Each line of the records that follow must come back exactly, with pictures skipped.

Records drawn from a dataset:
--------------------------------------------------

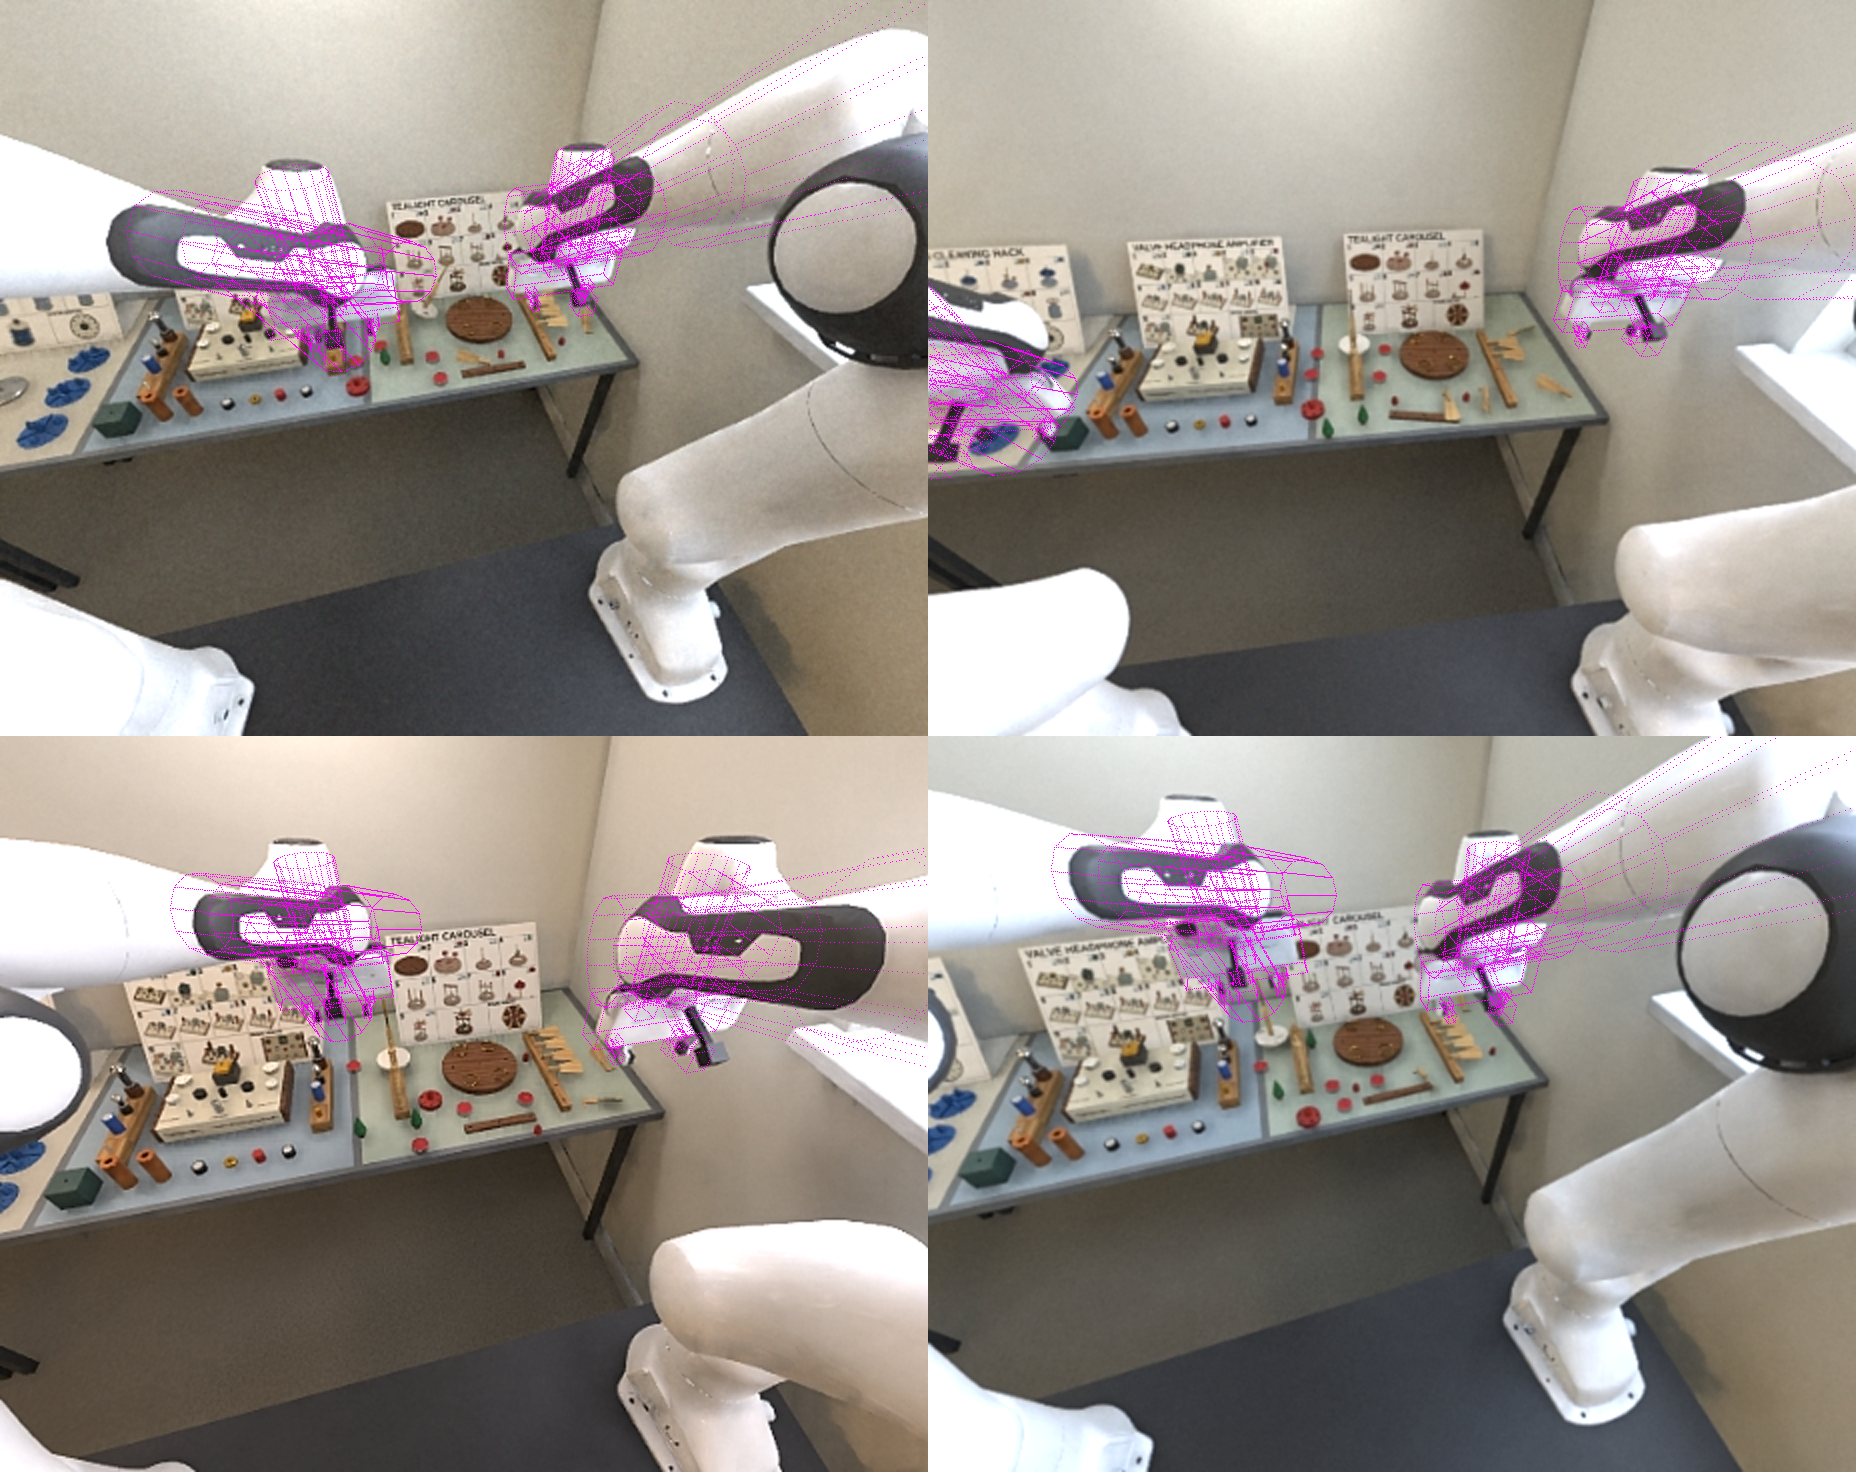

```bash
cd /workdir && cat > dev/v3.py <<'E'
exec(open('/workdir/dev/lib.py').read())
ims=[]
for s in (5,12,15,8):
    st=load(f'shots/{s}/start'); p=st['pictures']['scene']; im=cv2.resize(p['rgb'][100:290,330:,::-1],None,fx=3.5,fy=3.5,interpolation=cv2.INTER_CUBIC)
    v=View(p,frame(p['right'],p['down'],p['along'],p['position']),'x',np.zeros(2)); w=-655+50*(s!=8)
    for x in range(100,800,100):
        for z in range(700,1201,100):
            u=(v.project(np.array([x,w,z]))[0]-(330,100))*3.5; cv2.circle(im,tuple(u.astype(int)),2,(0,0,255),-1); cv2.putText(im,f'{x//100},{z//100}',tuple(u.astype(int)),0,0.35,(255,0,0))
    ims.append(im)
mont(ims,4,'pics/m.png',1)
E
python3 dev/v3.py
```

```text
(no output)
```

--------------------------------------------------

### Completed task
```bash
cd /workdir && cat > dev/v3.py <<'E'
exec(open('/workdir/dev/lib.py').read())
ims=[]
for s in (5,12,15,8):
    st=load(f'shots/{s}/start'); p=st['pictures']['scene']; im=cv2.resize(p['rgb'][100:290,330:,::-1],None,fx=3.5,fy=3.5,interpolation=cv2.INTER_CUBIC)
    v=View(p,frame(p['right'],p['down'],p['along'],p['position']),'x',np.zeros(2)); w=-655+50*(s!=8)
    for x in range(100,800,100):
        for z in range(700,1201,100):
            u=(v.project(np.array([x,w,z]))[0]-(330,100))*3.5; cv2.circle(im,tuple(u.astype(int)),2,(0,0,255),-1); cv2.putText(im,f'{x//100},{z//100}',tuple(u.astype(int)),0,0.35,(255,0,0))
    ims.append(im)
mont(ims,4,'pics/m.png',1)
E
python3 dev/v3.py
```

```text
(no output)
```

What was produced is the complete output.